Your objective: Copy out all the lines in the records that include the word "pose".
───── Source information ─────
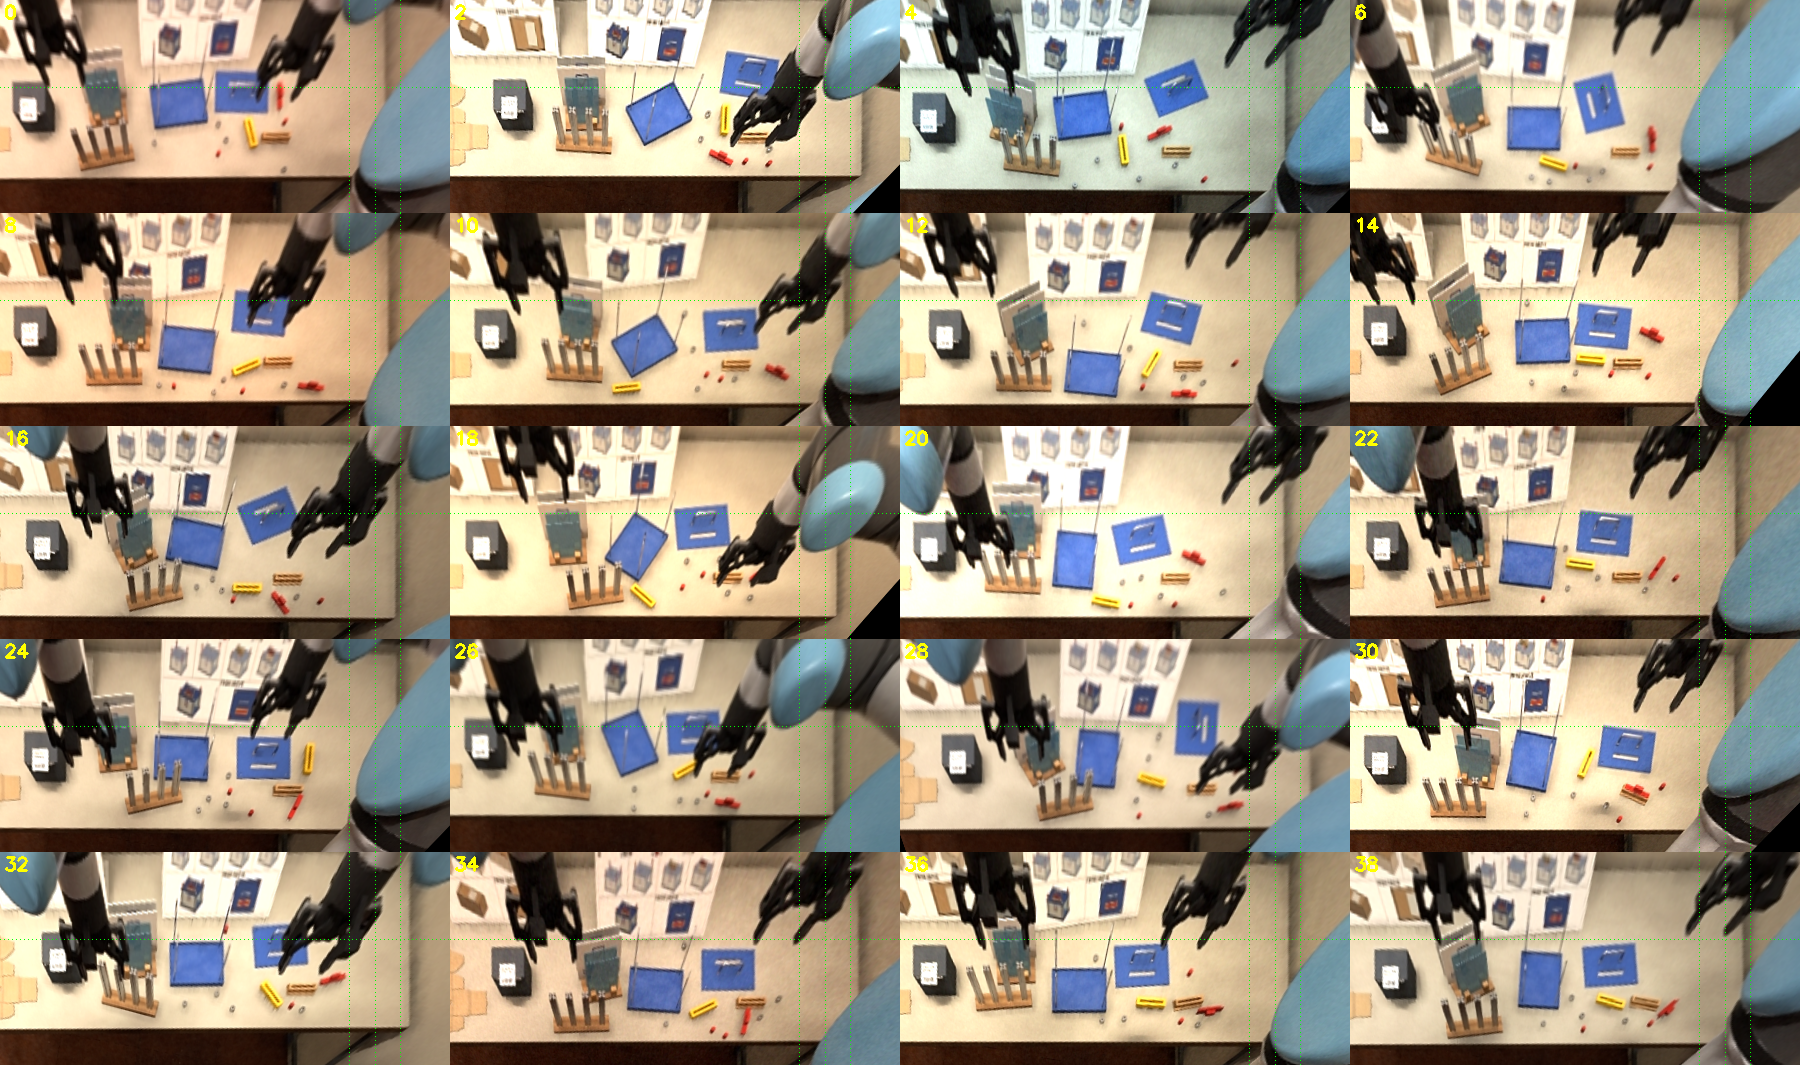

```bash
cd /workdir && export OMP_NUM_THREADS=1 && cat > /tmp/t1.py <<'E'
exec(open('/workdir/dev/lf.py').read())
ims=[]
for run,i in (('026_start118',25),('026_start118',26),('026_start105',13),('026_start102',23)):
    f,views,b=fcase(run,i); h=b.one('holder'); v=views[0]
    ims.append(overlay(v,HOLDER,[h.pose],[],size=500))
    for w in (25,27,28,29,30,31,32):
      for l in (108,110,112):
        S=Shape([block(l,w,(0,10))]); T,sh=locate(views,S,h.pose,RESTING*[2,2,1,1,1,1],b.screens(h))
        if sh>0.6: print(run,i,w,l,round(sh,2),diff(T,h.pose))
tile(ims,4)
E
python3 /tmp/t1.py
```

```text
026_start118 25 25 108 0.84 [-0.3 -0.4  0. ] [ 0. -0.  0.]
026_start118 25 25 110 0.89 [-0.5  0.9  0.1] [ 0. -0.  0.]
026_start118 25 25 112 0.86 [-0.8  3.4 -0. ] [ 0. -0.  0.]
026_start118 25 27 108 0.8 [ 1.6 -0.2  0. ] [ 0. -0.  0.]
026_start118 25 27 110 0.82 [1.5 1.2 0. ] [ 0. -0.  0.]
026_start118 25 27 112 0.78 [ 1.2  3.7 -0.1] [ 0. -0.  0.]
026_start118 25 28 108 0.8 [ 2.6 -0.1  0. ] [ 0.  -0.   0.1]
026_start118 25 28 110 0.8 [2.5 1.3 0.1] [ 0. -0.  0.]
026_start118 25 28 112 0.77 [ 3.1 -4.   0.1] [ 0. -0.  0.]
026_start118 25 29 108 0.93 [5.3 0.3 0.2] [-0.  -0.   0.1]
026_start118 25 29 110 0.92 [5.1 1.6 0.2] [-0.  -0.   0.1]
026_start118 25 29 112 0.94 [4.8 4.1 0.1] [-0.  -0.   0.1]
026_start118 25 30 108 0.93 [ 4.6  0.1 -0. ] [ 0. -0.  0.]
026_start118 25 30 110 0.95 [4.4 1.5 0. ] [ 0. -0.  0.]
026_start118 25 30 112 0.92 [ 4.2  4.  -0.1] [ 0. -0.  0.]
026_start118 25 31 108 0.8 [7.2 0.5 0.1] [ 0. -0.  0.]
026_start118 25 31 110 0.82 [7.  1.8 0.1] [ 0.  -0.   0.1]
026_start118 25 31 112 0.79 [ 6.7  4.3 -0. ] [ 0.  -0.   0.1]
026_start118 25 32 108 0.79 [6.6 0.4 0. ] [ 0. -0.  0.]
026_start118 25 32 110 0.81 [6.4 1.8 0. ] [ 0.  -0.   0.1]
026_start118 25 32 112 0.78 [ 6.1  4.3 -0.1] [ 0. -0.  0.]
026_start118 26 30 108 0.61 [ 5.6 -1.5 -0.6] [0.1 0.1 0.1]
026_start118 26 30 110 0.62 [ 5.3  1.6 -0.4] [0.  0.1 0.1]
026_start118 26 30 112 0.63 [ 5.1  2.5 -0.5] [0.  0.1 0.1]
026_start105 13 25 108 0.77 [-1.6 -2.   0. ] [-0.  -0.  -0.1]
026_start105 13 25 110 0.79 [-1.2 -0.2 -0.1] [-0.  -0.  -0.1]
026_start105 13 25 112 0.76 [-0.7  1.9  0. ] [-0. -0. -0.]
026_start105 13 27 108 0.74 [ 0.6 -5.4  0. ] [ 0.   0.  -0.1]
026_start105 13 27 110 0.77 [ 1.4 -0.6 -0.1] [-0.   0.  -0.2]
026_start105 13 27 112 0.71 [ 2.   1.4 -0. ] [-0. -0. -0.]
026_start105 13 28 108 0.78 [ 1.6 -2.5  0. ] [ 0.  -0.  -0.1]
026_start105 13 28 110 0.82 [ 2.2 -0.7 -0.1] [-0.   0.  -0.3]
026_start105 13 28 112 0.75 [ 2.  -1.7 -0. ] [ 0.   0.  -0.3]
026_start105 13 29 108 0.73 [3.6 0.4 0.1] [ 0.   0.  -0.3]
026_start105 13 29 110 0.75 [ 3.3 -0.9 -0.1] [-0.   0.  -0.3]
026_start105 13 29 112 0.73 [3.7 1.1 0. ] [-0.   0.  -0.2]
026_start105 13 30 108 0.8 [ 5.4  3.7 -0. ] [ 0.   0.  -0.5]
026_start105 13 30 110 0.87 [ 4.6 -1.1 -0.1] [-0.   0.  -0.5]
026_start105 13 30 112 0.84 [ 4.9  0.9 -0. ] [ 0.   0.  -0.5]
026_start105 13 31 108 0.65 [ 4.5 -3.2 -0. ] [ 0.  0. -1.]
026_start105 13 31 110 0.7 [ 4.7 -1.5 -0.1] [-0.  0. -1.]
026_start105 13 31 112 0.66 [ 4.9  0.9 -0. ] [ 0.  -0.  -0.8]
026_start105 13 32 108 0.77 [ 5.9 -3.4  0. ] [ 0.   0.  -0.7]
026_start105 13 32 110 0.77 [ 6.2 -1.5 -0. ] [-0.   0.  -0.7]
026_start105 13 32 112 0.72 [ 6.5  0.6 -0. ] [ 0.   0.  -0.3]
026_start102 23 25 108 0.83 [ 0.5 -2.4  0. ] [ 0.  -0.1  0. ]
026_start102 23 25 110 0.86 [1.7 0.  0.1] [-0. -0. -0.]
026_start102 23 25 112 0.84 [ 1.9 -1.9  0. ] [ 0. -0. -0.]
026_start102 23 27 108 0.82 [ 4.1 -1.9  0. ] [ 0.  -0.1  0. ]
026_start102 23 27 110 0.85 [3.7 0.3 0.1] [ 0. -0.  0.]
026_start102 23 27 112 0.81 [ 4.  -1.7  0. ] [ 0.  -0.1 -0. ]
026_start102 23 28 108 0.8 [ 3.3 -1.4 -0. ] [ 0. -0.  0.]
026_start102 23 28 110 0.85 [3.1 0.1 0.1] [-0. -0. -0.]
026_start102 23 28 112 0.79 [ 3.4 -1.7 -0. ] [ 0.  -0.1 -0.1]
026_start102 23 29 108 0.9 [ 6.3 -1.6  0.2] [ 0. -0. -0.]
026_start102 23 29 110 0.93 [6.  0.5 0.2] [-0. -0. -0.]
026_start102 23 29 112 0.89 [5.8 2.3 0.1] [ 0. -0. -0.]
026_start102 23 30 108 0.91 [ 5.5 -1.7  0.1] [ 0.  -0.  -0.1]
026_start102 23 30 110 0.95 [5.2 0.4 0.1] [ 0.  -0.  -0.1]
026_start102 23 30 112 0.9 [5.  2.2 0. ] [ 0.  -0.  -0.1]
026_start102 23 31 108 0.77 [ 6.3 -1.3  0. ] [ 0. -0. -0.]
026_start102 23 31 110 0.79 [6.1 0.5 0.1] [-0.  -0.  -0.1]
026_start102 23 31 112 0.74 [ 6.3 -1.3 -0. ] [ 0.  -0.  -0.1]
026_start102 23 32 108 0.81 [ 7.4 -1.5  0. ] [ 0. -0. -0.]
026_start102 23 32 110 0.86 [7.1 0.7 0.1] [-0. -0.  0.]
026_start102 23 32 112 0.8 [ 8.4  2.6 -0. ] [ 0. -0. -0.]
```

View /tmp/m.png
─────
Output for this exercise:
    ims.append(overlay(v,HOLDER,[h.pose],[],size=500))
        S=Shape([block(l,w,(0,10))]); T,sh=locate(views,S,h.pose,RESTING*[2,2,1,1,1,1],b.screens(h))
        if sh>0.6: print(run,i,w,l,round(sh,2),diff(T,h.pose))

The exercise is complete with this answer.